Acquisition and developmental descriptions of consonants and vowels
Source:R/data.R
data_acq_consonants.Rd
This package provides dataframes of information about the consonants and
vowels in American English. The following datasets collect acquisition
(acq
) features which (try to) characterize the expected acquisition or
speech-motor difficulty of speech sounds. See also
data_features_consonants.
Details
Crowe and McLeod (2020) norms for English consonant acquisition
Crowe and McLeod (2020, below as the cm2020_
variables) provides a
systematic review and summary statistics for age of acquisition norms for
English consonants. They scoured the literature of acquisition ages for
individual consonants and computed summary statistics on them. They
considered just accuracy of sounds when produced in single words. Their
sources include a mix of a journal articles and norms for articulation
assessments. They do not weight statistics from individual studies by sample
size or sampling procedure.
I prepared the Crowe and McLeod (2020) data by copying the relevant numbers from their Table 2 making the following changes: 1) rounding mean and SD values to 1 decimal point (3 days for ages in months), 2) dropping /ʍ/, 3) using /r/, /g/, /tʃ/, /dʒ/ for IPA characters instead of the specialized characters used in the article.
The early 8, middle 8 and late 8 (Shriberg, 1993)

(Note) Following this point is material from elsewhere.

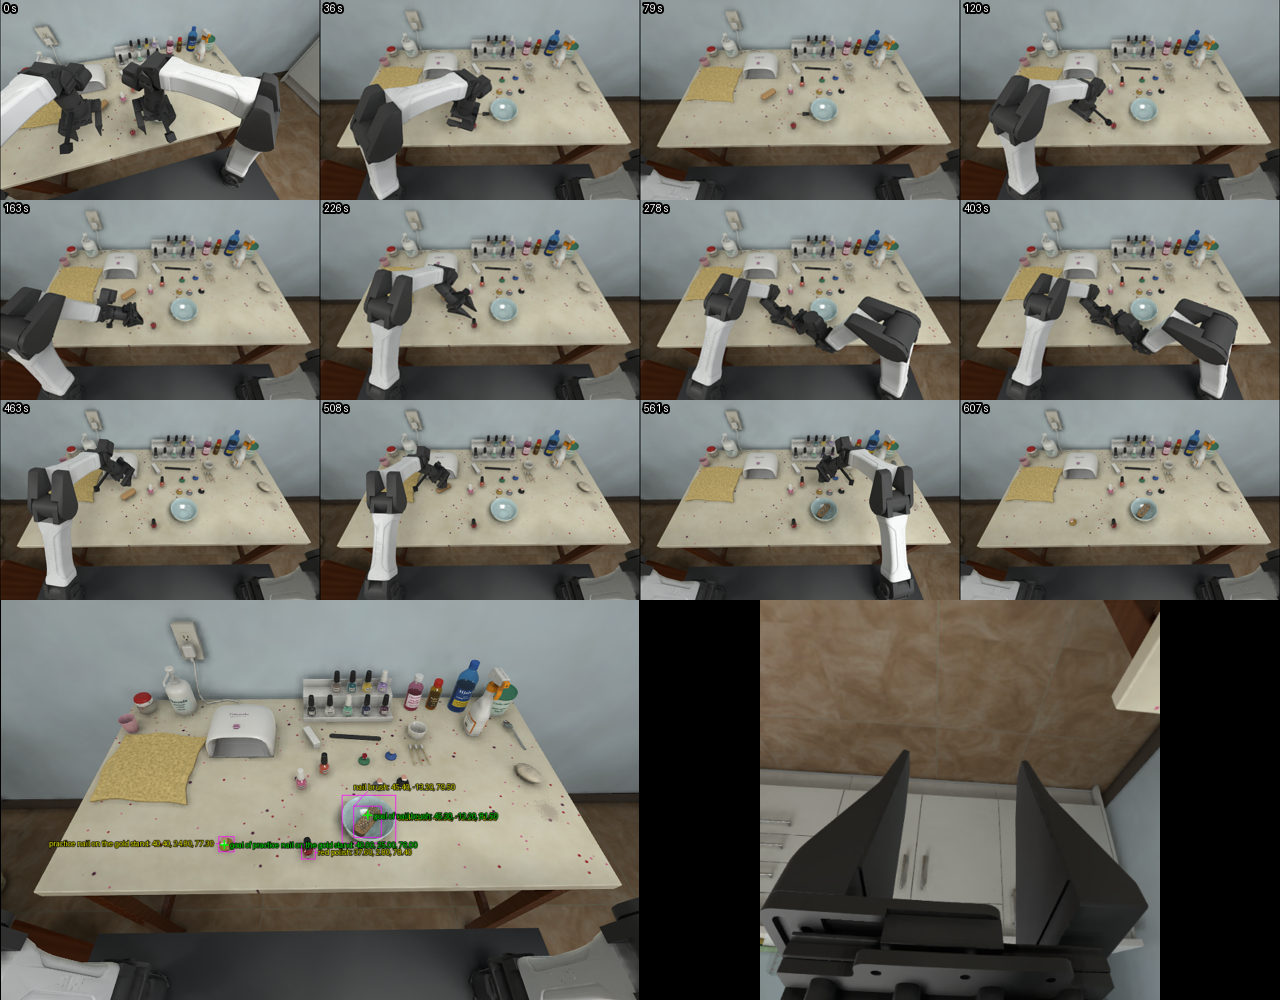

The English consonants are often broken down into three developmental classes, based on Shriberg (1993):
Early 8: m b j n w d p h
Middle 8: t ŋ k g f v tʃ dʒ,
Late 8: ʃ θ s z ð l r ʒ
This classification is included as the s93_eights
column.
From these names alone, we might interpret these classes such that sounds in the Early 8 would be acquired before the ones in the Middle 8, and likewise that the Middle 8 would be acquired before the Late 8. But these classes were not created by examining patterns of typical consonant acquisition.
For some context, Shriberg (1993) introduces the Early 8, Middle 8, and Late 8 data by describing the following panel of the article's Figure 7:
About which, Shriberg (1993) says: "The values for this trend, which is a profile of consonant mastery, were taken from a group of 64 3- to 6-year-old speech-delayed children Shriberg, Kwiatkowski, & Gruber, 1992). Severity of involvement of the 24 English consonants is represented as the percentage correct for each consonant sorted in decreasing order from left to right. Notice that the most obvious breaks in this function allow for a division of the 24 consonants into three groups of eight sounds termed the Early-8, averaging over 75% correct, the Middle-8, averaging 25%-75% correct, and the Late-8, including consonants averaging less than 25% correct in continuous conversational speech (/ʒ/ is infrequently represented in young, speech-delayed children's spontaneous conversational speech)."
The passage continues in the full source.